В этот период Гжегож сделался мрачным, а его шутки, - злыми и даже жестокими. Черт, ну разве не мог он её по-человечески пожалеть?! Дело было уже отнюдь не шуточным. Лаида и так ревела без передышки две недели, и перенесла две жестокие проверки комиссаров Особого Отдела, которые без особой злобы, но последовательно пытались раскрутить её на уголовную статью и отправить под трибунал... Хорошо, хоть, папенька вовремя прикрыл по своим каналам.
Со злости, после закрытия дела, Лаида вызвала Гжегожа на поединок. На саблях, на утоптанной земле. Прямо как Рогнеда Тынска Мыколая Быховца в 17-м веке.
Гжегож вызов принял, и они провели полчаса сначала в ожесточенной, а потом, - довольно вялой рубке. К разочарованию Лаиды, парень ничем не уступил ей в фехтовальном искусстве, и поединок не принес результатов обоим дуэлянтам, впрочем, судя по всему Гжегож вовсе и не старался её задеть... В конце концов, по инициативе заскучавших секундантов его пришлось остановить, рук они друг дружке пожимать не стали, но и стреляться, в продолжении выяснения отношений, не захотели.
С тех пор прошло уже больше года, и постепенно отношения Лаиды и Гжегожа выровнялись. Не сказать, что Лаиде удалось хоть немножко очаровать урядника, - но она делом доказала, что является толковым командиром. Гжегож тоже успокоился, и если и подкалывал ротмистра, то совершенно необидно, так что постепенно они стали чуть ли не друзьями...
- Связь, - кивнула она старшему радисту. Тот покорно кивнул, и протянул ей ларингофон с наушниками. Она откинула шляпу на спину, поудобнее перехватывая провода...
- "Улей-Анна"! "Улей-Анна"! Ответь "Трутню-первому"! Прием! - прокричала в ларингофон Лаида, прижав наушник к голове. Из того доносился сухой треск атмосферных разрядов, - похоже, низкая облачность сменялось грозой.
- "Трутень-первый"! Вас слышу, прием! - ответил наушник глухим голосом после минутной паузы.
- "Улей-Анна"! Обстановка в квадрате "Броня-Чабрец-12" нормальная! Как поняли, - нормальная! "Муравьев" не видно! Если нужно будет искать их в темноте, пришлите свет! Как поняли? Прием.
Лаида понимала, что даже со "Светлячком", баллоном-осветителем, несущим прожекторную установку и осветительные бомбы, впотьмах тут ловить нечего. И немного побаивалась, что начальству все же придет в голову такая блажь. Но спросить она была обязана, как ей бы это не претило.
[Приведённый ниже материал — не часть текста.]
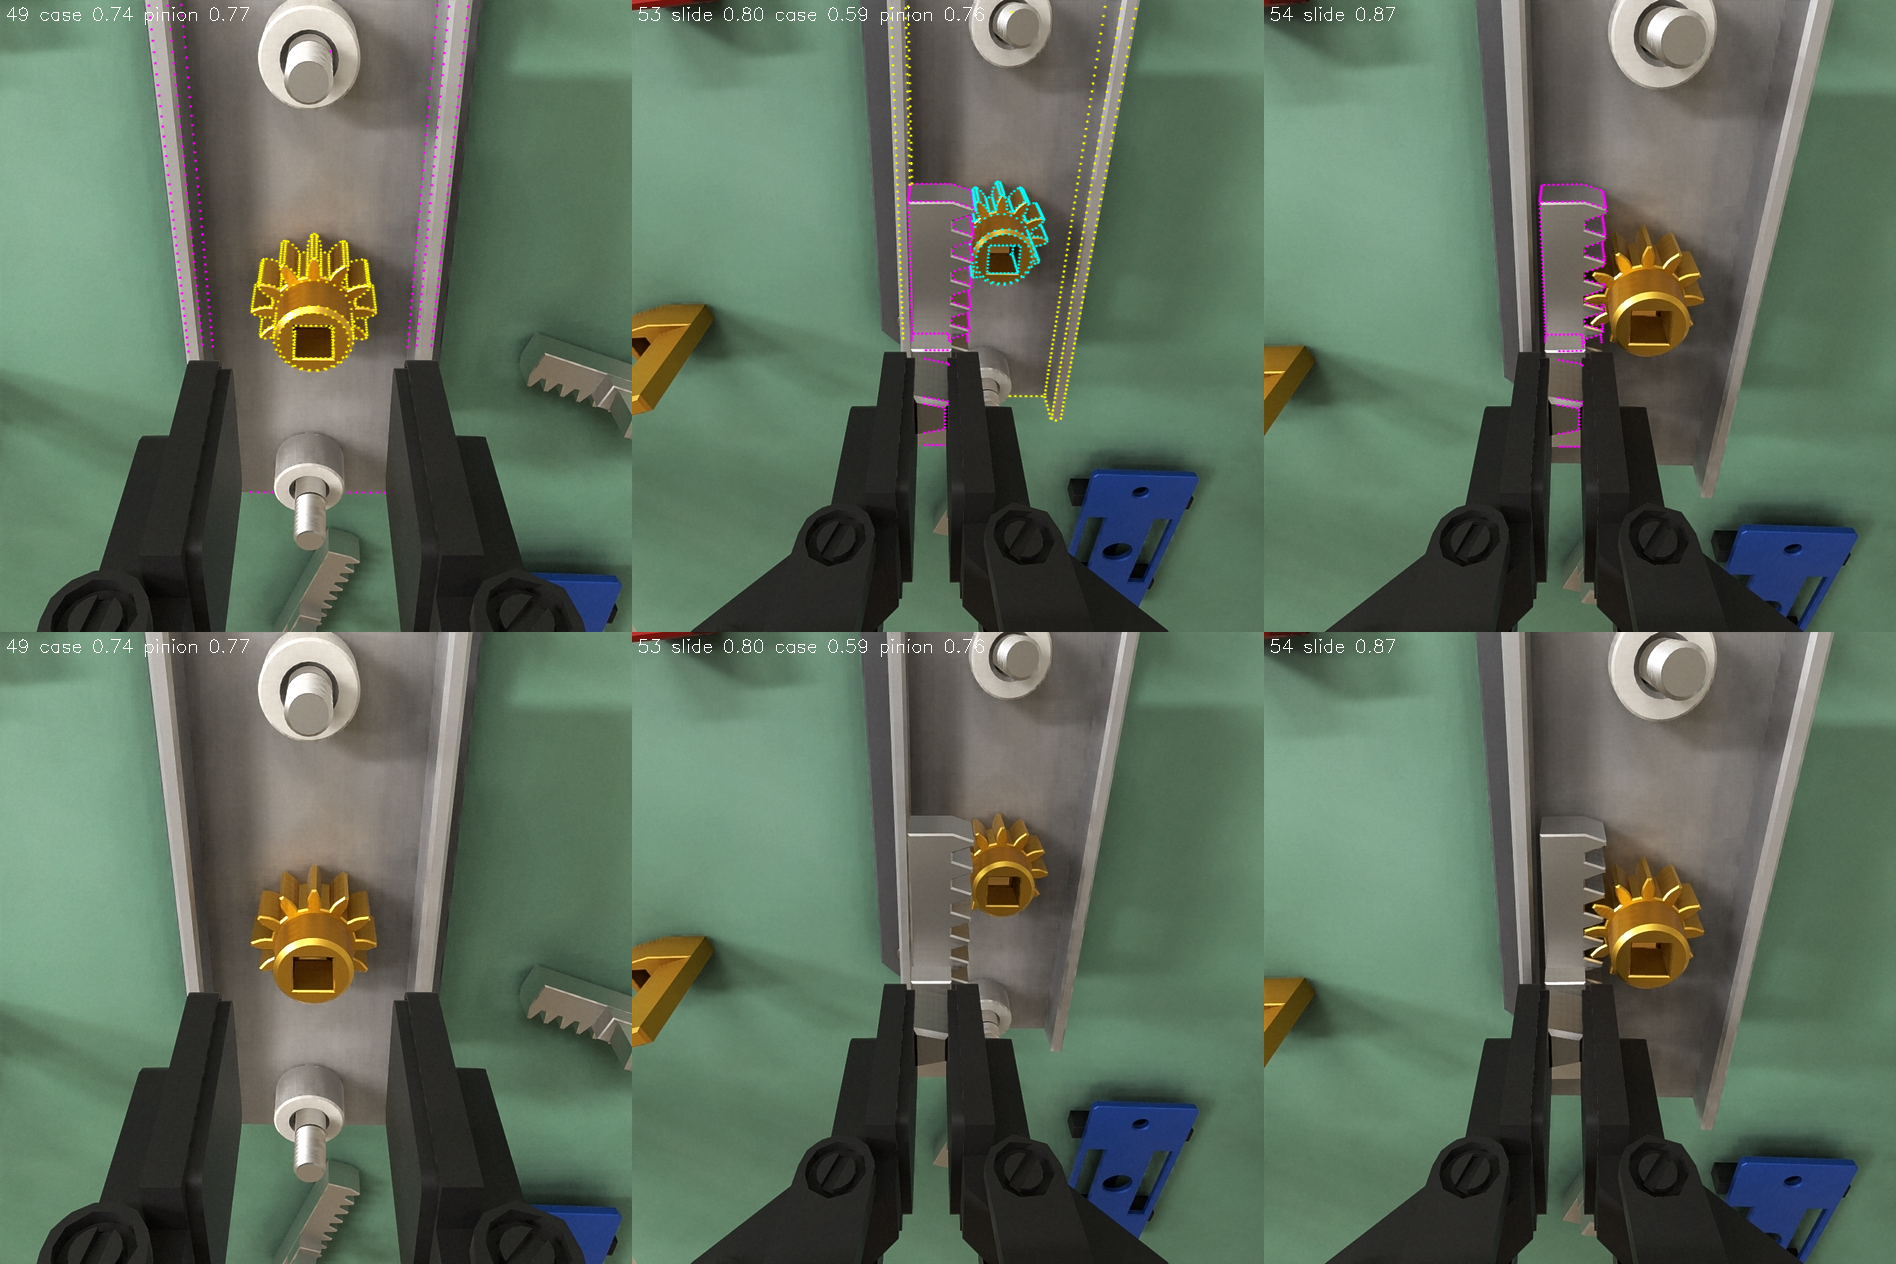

- "Трутень-первый", вам приказано перейти на исходную, как поняли? "Трутень-второй" и "Трутень-третий" остаются в секторах "Броня-Анна-девятом" и "Броня-Добро-первом", "у курочки под крылом"! "Под крылом", как поняли?
Лаида подтвердила, выслушала остальные инструкции и недовольно поджав губу, отложила ларинг. Значит, ей надо будет оставить в засаде две алы! Хуже же всего было то, что в разъезде был как раз Стась, и заменить его в настоящий момент было решительно невозможно. Это потребовало бы слишком много времени, а приказ уже поступил... Следовательно, ей и оставалось только одно, - смириться с судьбой и остаться одной-одинёшенькой этой ночью!.. Она резко поднялась на ноги и оглядев всех, коротко бросила:
- По коням, эскадрон! Выдвигаемся к Дэргу, походный порядок...
Ребята засуетились, каждый побежал к своей але, только один Гжегож, которому было по дороге с Лаидой, пошел рядом.